Bref, tout a commencé lorsque nous sommes allés voir tous les deux le dessin animé Coco au cinéma ; pour ceux qui n’auraient pas vu ce Disney, il aborde la croyance mexicaine selon laquelle le « jour des morts » (je ne sais pas trop si cela s’appelle réellement ainsi), il faut cuisiner les repas préférés des défunts et disperser des fleurs selon un chemin, afin de guider les morts jusqu’à notre maison le temps d’une journée. (N’hésitez pas à me dire si je me trompe ?!). Sauf que voilà, sans trop rentrer dans le détail du film, on y voit que les morts ; représentés en squelette, deviennent poussière lorsque sur Terre il n’y a plus personne qui ne pense à eux, lorsqu’ils ont été oubliés en quelque sorte. Quand cela est arrivé à un monsieur du film, Maël a, à ce moment-là, été triste (après m’avoir questionnée bien sûr car cela peut-être difficile à comprendre pour un petit garçon de cet âge-là). Mais alors je ne vous raconte pas son état lorsque cela a failli arriver à un des personnages principaux du film. Il s’est clairement mis à pleurer, je l’ai alors blotti contre moi afin de le consoler, mais je vous laisse imaginer moi-même dans quel état je me trouvais, je serrais mon petit bonhomme contre moi tout en pleurant aussi (d’abord un peu pour le dessin animé, mais surtout de voir mon fils ainsi).

sans-titre

Suite à cela, il m’a beaucoup questionnée sur le film, ne cessant de me répeter que le « papa » de Coco allait lui manquer s’il partait. En rentrant, il ne voulait même pas que l’on raconte le film à son père de peur de « re »pleurer. J’ai trouvé cela tellement mignon et touchant à la fois.

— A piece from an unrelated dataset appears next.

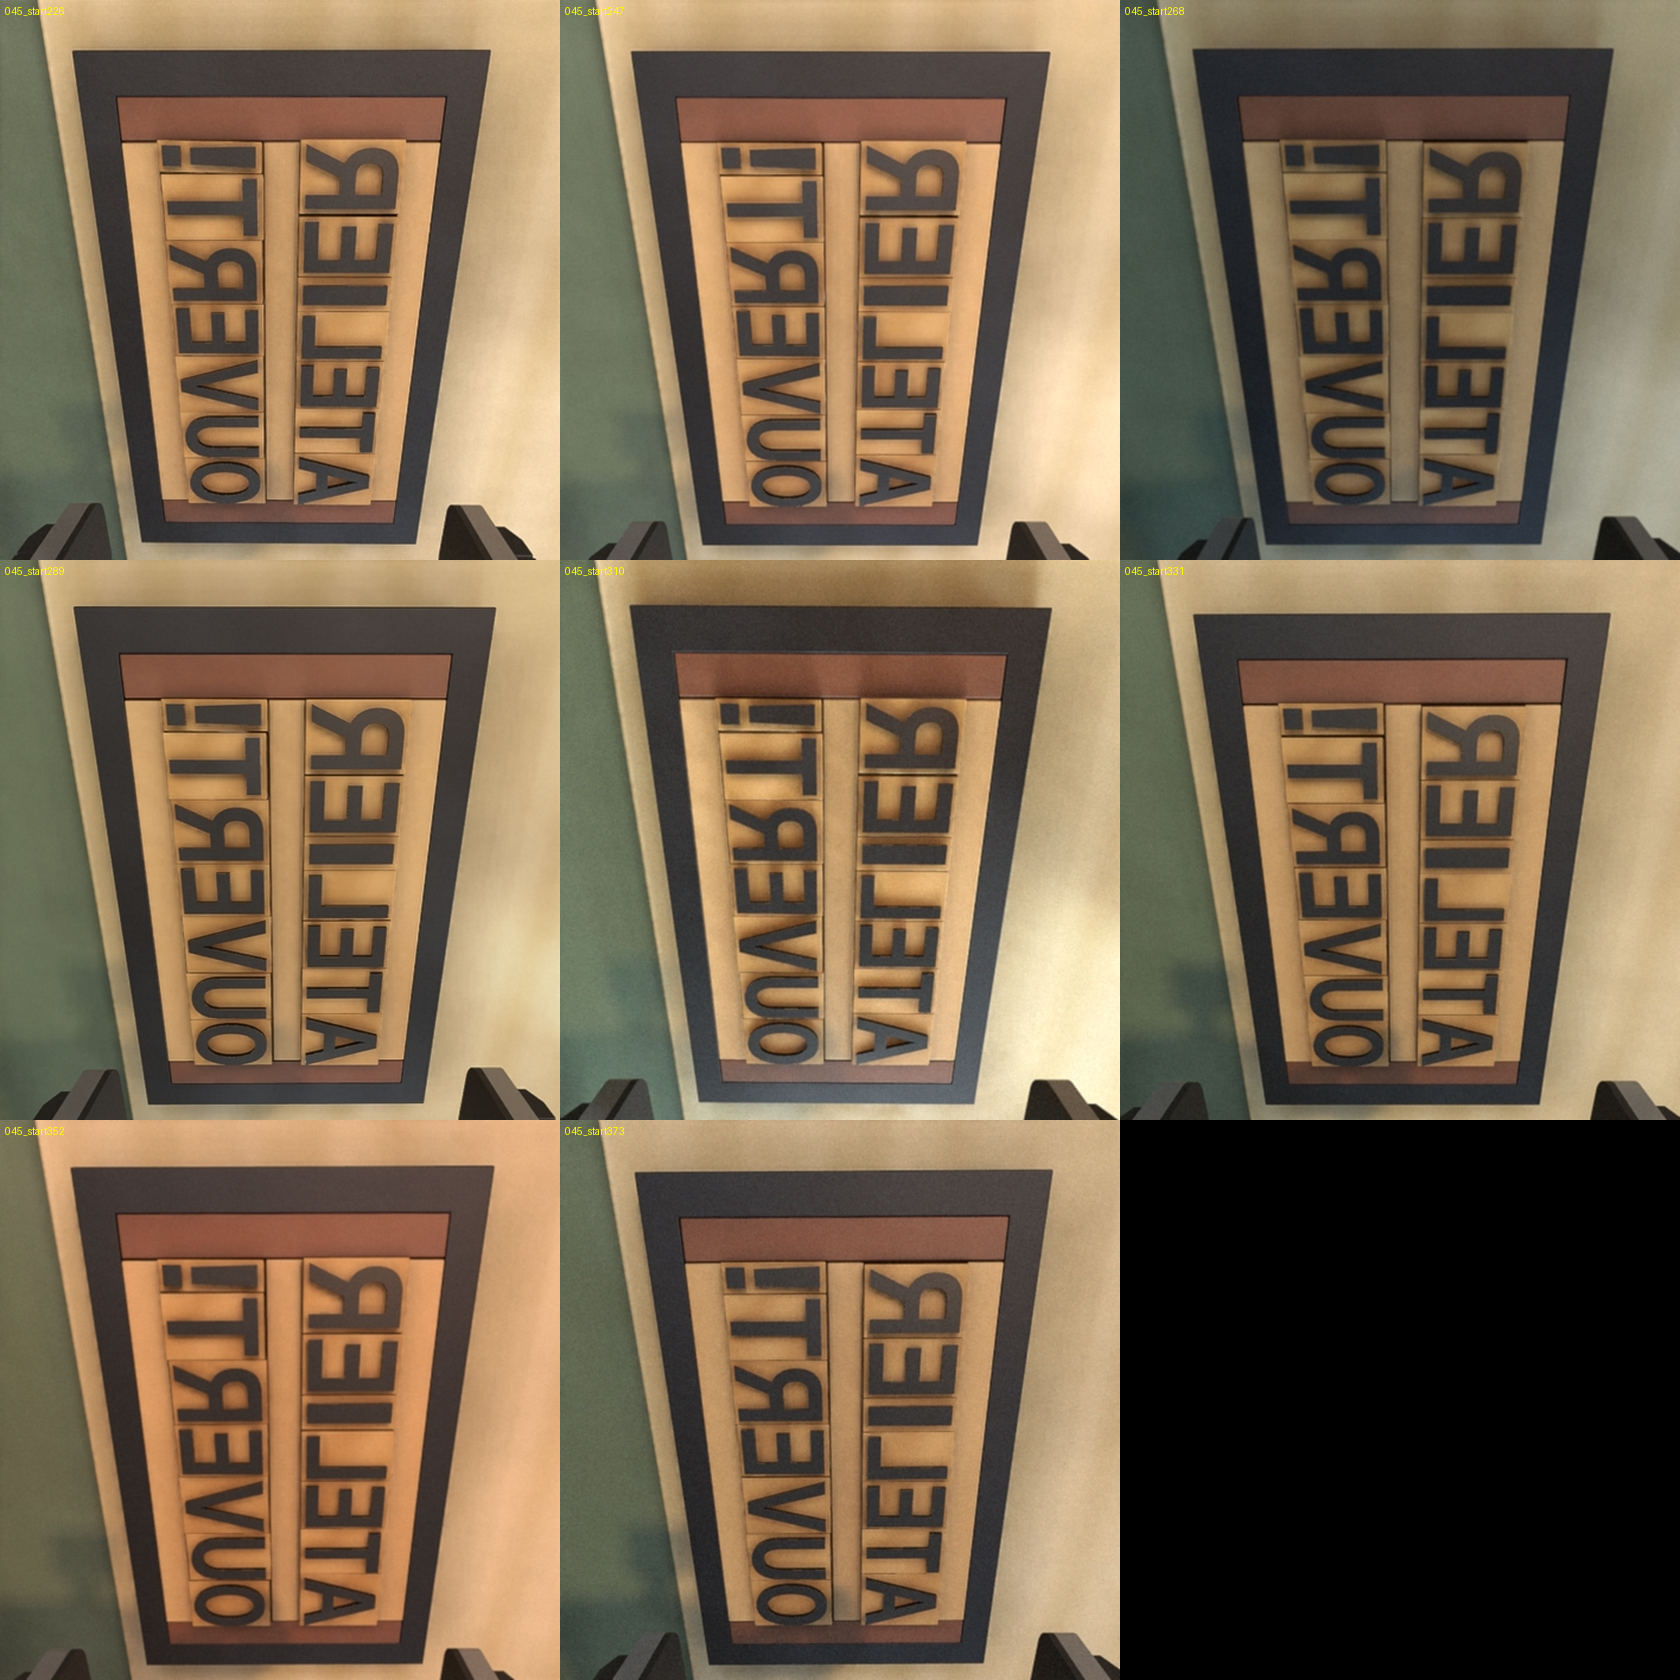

Pendant environ 15 jours, il en a beaucoup parlé, symbolisant le fait de mourir comme le fait d’être oublié des gens qu’on aime, puis plus rien…

Jusqu’à Mercredi dernier, où il s’est trouvé dans le salon au moment où passait sur M6 le dernier épisode de Desperate Housewives où Mme McCluskey meurt !

Un moment bien entendu très triste à la base, pour une fan de la série comme moi.

Maël m’a donc de nouveau posée la question sur la mort : « Et pourquoi la dame meurt ? » – « Ben tu sais mon chéri, c’est parce qu’elle était très vieille et malade. » C’en est suivi alors des « Un tel il est vieux ? » « Et lui ?« , … Bref des questions un peu embarassantes, mais disons que nous étions que tous les deux donc pas trop de problème.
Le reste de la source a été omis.